In 2020, the Massachusetts Zoning Act (Section 3A of Massachusetts General Laws Chapter 40A) was amended to promote the production of multi-family housing within walking distance of public transportation to address a “severe regional housing shortage.” The state claims that there is a shortage of up to 200,000 housing units.
“Multi-family housing near transit creates walkable neighborhoods with climate and transportation benefits,” according to the Executive Office of Housing and Livable Communities, “including better access to work/services, increased utilization of public transit and reduced reliance on single-occupancy vehicles.”
The new Zoning Act requires all MBTA communities, including Wakefield, to create at least one multi-family zoning district of reasonable size near public transit in which multi-family housing is permitted as of right. “As of right” means that a developer may proceed without obtaining a Special Permit, variance, zoning amendment, waiver, or other zoning approval. In the proposed district, the plan would allow up to four units in a three-story building with a height of up to 35 feet on a minimum lot size of 4,000 square feet.
The penalties for noncompliance include loss of state grant opportunities.
But the compliance plan devised by Wakefield’s “MBTA Communities Working Group” has been criticized for allowing even more new multifamily housing density than what is required by the state. The district created by the Working Group is centered around the North Avenue commuter rail station, extending about a half-mile to the west, and east of downtown to Pleasant Street.
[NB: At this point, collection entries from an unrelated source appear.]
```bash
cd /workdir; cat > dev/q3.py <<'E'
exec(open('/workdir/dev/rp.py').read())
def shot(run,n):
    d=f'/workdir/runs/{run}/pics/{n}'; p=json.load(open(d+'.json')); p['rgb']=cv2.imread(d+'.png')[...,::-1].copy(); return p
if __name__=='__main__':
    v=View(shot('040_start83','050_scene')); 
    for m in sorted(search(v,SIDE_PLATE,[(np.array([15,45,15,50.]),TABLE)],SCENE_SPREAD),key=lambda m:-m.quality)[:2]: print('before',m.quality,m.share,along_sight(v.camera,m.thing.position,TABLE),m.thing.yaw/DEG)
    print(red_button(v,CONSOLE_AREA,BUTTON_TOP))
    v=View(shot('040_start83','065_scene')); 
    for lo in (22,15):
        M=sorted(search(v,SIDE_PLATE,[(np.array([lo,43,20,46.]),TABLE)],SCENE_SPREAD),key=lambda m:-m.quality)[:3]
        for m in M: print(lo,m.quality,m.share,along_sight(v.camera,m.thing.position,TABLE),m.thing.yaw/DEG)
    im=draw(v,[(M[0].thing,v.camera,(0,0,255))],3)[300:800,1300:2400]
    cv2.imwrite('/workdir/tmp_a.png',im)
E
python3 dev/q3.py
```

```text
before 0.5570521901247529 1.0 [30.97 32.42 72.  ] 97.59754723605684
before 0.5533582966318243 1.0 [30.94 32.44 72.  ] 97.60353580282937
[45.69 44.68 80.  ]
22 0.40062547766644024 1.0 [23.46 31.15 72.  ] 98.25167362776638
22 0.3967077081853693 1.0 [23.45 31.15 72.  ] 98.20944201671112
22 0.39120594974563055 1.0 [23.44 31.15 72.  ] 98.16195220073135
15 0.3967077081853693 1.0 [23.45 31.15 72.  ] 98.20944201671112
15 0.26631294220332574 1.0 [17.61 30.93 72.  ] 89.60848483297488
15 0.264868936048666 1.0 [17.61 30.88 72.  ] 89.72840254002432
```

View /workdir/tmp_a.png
For Wakefield, the minimum size required for this new multi-family zoning district would be 114 acres, but the Working Group is proposing a multi-family zoning district of 145.5 acres – far exceeding state requirements. The Working Group’s plan would also allow considerably more housing units to be created than what is being required by the state.
At the Dec. 19 Working Group meeting, Matt Lowry (also a member of the Planning Board) expressed an interpretation of the state mandate that seemed to surprise even members of the Working Group.
Far from being an onerous mandate, Lowry insisted that the state was actually “giving homeowners more use of their land and more options. The state is forcing us to cede more control to homeowners.”
Before deciding to recommend their original compliance model, the Working Group looked at a series of maps showing potential alternative districts, some of which met the state requirements and some of which did not. There was also further discussion of the area around the Greenwood commuter rail station as a potential way to reduce the impacted area around the North Avenue commuter rail station/downtown.
Greenwood resident Matt Lowry opposed including Greenwood in the multifamily zoning plan. He said that the goal of the plan should be to centralize the district around amenities in order to achieve the goal of reduced automobile use. Greenwood lacks the amenities of the downtown, he argued, so people would still have to use their cars to reach shopping and restaurants.
The members of the Working Group who voted to recommend the larger compliance model were Jim Hogan, Erin Kokinda, Matthew Lowry, Robin Greenberg, Julie Smith-Galvin and Matthew Brown. The Working Group will convene one more time on Jan. 3 to finalize the bylaw text before forwarding the bylaw and the map to the Town Council which is expected to send it on to the Planning Board for a public hearing.
Either the Planning Board or the Working Group will be the sponsor of the Town Meeting article that will go before voters in the spring.